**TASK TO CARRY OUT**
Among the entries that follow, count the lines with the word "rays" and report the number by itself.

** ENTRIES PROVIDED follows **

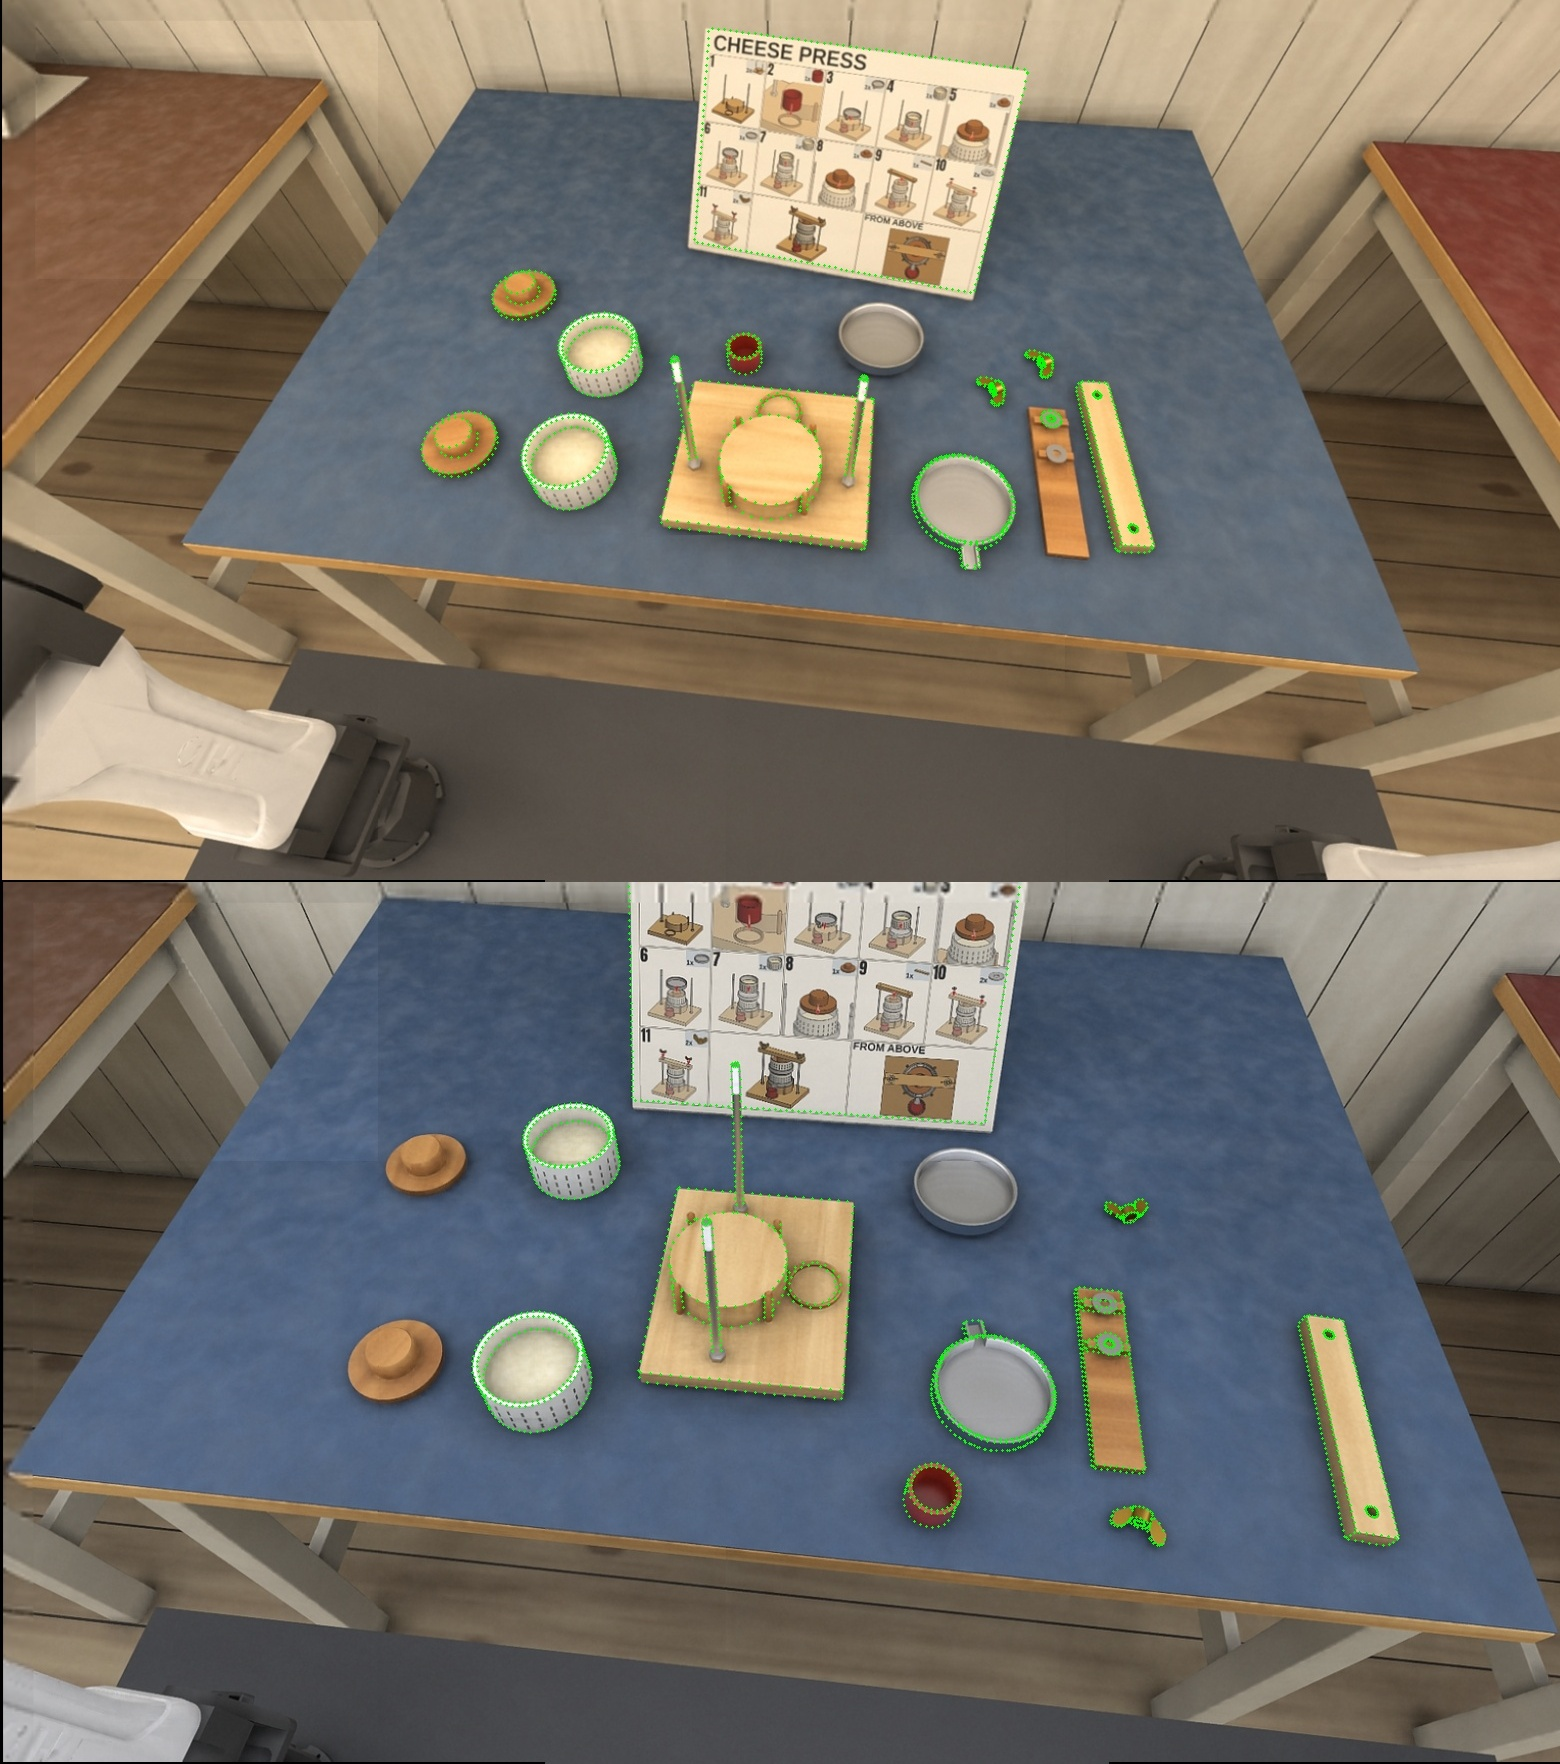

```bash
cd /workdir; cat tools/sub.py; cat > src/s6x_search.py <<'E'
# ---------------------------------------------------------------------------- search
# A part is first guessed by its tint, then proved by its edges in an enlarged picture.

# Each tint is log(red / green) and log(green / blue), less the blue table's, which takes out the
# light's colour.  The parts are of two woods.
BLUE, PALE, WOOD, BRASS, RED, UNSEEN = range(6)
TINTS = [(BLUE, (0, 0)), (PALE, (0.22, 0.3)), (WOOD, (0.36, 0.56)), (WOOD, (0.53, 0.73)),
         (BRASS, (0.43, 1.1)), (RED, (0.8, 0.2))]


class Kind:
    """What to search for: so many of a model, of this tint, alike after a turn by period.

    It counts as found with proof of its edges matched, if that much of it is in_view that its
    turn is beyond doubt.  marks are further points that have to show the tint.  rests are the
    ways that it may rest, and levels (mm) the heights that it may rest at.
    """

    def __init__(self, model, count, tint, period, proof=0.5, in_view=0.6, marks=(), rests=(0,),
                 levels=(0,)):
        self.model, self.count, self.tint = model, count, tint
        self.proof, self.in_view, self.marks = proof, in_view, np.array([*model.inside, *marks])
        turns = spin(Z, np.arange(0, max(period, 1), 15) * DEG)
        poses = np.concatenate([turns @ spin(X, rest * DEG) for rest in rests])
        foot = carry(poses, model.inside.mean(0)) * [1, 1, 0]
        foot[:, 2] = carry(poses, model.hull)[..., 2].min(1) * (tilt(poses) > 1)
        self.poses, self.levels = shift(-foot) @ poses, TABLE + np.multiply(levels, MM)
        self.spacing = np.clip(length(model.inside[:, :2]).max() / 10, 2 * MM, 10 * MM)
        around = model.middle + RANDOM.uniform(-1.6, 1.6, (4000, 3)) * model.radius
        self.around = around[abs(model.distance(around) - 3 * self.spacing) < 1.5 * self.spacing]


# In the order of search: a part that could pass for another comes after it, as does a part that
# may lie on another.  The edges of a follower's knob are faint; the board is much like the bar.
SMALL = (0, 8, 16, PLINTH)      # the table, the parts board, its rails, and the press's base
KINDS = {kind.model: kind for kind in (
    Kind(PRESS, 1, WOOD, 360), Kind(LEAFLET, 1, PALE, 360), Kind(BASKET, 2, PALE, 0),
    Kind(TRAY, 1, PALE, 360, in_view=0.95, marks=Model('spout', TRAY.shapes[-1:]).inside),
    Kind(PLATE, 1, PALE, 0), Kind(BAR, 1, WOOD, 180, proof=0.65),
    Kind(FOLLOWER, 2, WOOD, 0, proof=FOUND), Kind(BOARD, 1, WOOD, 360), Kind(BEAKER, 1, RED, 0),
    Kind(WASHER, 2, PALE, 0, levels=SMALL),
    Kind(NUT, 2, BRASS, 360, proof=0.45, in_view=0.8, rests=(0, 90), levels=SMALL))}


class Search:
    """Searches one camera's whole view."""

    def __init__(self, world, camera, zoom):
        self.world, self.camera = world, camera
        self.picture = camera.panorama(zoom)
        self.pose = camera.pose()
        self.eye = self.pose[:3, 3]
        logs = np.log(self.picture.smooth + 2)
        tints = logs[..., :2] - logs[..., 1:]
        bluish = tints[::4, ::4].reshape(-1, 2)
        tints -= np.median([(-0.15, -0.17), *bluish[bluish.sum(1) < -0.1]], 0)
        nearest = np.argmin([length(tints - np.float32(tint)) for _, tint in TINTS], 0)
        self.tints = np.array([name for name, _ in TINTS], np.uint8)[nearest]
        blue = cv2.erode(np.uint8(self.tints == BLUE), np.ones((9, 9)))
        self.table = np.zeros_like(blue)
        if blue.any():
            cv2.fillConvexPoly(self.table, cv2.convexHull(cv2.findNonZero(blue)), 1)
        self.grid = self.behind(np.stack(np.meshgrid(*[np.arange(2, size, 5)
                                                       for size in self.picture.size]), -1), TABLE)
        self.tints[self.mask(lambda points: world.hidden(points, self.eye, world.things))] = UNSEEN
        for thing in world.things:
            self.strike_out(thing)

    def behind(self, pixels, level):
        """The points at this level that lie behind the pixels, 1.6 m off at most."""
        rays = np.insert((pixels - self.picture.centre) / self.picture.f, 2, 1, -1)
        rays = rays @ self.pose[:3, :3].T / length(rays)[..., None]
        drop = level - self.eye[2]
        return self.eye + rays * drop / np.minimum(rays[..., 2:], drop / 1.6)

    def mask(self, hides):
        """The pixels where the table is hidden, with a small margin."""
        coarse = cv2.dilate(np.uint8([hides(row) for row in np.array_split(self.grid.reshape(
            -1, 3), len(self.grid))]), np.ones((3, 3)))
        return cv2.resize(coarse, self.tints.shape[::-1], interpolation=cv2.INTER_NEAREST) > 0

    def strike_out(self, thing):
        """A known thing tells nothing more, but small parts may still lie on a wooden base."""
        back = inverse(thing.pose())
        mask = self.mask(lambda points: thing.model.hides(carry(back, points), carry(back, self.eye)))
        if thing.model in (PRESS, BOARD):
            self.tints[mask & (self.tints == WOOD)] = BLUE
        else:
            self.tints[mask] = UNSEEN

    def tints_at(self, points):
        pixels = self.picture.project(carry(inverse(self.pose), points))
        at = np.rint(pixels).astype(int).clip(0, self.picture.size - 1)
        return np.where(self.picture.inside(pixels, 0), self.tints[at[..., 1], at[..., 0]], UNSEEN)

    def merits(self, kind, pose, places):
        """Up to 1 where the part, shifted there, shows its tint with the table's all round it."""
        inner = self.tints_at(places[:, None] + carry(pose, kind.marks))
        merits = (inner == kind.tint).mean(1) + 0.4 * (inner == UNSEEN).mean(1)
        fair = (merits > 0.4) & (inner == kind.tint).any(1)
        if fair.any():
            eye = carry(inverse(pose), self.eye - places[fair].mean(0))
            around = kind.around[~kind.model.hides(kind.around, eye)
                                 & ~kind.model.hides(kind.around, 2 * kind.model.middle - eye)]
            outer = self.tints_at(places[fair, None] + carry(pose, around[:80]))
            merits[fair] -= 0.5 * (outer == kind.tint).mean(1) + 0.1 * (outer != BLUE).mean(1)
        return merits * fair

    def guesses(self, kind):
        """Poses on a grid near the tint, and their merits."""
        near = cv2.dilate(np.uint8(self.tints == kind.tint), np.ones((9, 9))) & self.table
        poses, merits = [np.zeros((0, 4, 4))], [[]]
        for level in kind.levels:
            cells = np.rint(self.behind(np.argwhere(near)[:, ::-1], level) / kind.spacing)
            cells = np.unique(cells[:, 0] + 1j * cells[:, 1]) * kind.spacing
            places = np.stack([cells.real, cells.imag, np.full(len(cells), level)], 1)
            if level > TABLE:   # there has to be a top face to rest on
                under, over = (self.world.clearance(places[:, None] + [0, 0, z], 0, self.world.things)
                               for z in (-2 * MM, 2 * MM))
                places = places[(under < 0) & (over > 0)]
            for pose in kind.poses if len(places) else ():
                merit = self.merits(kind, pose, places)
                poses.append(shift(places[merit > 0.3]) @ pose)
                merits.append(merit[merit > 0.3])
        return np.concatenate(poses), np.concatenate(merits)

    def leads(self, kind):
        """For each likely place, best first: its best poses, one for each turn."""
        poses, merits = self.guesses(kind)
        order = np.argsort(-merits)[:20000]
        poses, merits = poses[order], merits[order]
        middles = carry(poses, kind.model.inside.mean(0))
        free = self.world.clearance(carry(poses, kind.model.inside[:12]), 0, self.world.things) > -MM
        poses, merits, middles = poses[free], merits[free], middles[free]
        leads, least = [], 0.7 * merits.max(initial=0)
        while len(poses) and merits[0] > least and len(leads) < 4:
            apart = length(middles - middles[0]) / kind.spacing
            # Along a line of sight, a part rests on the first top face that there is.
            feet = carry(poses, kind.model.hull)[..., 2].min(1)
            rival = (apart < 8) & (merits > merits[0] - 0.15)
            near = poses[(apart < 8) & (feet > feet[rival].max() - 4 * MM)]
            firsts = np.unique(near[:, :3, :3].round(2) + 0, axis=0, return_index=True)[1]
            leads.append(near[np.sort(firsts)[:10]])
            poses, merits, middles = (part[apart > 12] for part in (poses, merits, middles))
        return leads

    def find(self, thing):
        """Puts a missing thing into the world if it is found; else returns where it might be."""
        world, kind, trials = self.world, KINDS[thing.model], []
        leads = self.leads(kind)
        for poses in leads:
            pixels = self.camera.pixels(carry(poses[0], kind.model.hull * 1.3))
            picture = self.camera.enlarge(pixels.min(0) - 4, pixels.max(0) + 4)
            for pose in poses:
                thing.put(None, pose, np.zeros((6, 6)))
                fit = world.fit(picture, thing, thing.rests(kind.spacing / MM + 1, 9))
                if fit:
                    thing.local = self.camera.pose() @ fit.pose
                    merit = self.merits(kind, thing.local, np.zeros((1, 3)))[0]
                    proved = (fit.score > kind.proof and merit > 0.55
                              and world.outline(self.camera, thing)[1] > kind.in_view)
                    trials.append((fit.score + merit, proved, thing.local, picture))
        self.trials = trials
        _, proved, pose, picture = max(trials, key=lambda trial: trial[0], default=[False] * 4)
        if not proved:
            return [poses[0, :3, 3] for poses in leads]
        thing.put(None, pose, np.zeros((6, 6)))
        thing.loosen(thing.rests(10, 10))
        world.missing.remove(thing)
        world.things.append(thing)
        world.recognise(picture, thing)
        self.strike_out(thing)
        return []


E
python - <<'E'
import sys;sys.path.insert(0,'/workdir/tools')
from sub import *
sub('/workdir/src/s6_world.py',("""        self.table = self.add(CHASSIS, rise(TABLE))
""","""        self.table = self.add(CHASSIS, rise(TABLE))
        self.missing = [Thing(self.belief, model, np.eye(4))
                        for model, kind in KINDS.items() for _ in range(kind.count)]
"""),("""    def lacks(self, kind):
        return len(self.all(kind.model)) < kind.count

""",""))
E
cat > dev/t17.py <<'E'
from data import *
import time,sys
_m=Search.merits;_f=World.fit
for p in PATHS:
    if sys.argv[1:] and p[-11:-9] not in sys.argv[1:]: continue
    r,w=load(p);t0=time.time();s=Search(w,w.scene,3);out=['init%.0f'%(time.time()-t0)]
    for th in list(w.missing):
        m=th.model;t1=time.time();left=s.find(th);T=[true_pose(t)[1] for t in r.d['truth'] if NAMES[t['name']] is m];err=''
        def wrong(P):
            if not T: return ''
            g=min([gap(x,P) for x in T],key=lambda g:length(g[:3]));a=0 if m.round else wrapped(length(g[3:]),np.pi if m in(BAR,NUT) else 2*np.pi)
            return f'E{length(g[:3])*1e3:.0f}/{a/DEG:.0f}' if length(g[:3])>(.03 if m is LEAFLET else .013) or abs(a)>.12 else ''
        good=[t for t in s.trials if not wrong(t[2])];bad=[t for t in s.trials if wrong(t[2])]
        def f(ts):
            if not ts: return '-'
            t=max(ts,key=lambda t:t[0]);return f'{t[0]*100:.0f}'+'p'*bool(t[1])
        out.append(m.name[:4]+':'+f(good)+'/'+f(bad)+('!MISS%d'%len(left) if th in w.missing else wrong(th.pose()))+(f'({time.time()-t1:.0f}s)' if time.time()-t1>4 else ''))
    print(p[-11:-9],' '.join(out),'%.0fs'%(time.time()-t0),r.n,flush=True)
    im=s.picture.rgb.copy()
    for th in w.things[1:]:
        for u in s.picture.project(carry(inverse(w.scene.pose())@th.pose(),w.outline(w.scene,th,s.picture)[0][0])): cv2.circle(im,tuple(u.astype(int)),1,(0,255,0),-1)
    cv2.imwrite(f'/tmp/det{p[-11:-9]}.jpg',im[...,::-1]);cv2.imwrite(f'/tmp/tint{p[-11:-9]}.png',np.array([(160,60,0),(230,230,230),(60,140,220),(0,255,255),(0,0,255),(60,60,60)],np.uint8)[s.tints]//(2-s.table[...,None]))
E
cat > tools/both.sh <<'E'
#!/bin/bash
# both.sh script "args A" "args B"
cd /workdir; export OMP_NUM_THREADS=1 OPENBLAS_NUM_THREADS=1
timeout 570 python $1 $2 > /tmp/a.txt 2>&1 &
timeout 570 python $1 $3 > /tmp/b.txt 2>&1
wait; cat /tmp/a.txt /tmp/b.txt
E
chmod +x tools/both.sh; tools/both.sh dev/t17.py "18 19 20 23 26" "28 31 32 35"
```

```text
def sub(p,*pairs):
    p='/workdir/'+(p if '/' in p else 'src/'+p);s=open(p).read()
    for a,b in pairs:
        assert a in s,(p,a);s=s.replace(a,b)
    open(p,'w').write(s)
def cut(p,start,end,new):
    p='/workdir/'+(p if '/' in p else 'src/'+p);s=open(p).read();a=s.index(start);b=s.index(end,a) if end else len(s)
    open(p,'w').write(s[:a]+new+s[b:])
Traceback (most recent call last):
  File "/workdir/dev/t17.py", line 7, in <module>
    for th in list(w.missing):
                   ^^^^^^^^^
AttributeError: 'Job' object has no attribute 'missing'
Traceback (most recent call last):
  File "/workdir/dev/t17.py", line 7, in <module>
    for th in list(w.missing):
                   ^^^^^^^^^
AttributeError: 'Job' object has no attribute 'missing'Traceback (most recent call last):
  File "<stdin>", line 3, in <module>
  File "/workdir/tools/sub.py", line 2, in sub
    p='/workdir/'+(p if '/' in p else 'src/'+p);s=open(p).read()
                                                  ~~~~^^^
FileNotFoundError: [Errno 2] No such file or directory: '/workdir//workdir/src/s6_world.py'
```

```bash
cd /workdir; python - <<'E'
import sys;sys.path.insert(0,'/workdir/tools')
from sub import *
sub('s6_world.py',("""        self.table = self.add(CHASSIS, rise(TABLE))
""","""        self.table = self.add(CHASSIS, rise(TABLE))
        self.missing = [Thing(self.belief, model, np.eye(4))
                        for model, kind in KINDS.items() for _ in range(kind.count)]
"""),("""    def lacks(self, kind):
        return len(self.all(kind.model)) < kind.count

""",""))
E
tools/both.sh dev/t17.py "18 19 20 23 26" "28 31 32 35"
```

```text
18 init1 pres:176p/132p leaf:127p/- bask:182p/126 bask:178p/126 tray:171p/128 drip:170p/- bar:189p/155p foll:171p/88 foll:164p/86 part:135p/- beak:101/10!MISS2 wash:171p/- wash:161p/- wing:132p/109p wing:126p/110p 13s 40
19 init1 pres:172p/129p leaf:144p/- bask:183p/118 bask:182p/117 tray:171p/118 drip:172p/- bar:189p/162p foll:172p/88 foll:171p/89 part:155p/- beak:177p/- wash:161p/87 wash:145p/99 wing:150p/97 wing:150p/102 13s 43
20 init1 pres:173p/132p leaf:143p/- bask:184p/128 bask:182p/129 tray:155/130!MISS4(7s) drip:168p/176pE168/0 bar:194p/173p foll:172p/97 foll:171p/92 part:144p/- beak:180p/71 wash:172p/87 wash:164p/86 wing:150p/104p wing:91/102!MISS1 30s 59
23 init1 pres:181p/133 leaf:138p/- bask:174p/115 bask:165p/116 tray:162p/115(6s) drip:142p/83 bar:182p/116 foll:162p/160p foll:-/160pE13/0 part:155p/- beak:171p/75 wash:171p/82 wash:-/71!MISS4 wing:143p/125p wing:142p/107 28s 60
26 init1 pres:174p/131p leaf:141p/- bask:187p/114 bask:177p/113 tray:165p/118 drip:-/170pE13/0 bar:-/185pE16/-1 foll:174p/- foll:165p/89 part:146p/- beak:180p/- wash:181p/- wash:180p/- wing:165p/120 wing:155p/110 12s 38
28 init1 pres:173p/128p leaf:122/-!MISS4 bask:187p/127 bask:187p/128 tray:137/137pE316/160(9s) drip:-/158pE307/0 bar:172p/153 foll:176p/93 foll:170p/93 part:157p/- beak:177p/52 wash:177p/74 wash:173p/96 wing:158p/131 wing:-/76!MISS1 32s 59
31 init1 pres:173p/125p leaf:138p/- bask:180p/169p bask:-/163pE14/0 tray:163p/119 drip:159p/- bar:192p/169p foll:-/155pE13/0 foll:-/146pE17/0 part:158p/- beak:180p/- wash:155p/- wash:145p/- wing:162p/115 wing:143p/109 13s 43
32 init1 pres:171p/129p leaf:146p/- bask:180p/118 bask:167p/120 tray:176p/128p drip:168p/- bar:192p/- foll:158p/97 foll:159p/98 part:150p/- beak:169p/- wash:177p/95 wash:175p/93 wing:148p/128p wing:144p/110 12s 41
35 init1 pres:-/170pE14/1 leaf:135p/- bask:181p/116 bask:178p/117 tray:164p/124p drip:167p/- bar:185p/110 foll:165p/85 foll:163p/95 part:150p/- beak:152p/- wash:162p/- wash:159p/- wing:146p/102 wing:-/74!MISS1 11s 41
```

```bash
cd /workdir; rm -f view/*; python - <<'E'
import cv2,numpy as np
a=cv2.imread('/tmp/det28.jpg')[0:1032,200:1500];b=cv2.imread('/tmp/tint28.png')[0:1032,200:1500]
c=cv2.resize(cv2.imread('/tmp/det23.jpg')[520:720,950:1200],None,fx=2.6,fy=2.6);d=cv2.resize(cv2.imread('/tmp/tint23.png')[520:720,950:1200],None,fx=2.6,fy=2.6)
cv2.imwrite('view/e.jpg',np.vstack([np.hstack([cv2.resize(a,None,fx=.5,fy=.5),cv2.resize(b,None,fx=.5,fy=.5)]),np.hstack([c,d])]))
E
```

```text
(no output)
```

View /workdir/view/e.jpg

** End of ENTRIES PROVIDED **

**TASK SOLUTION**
3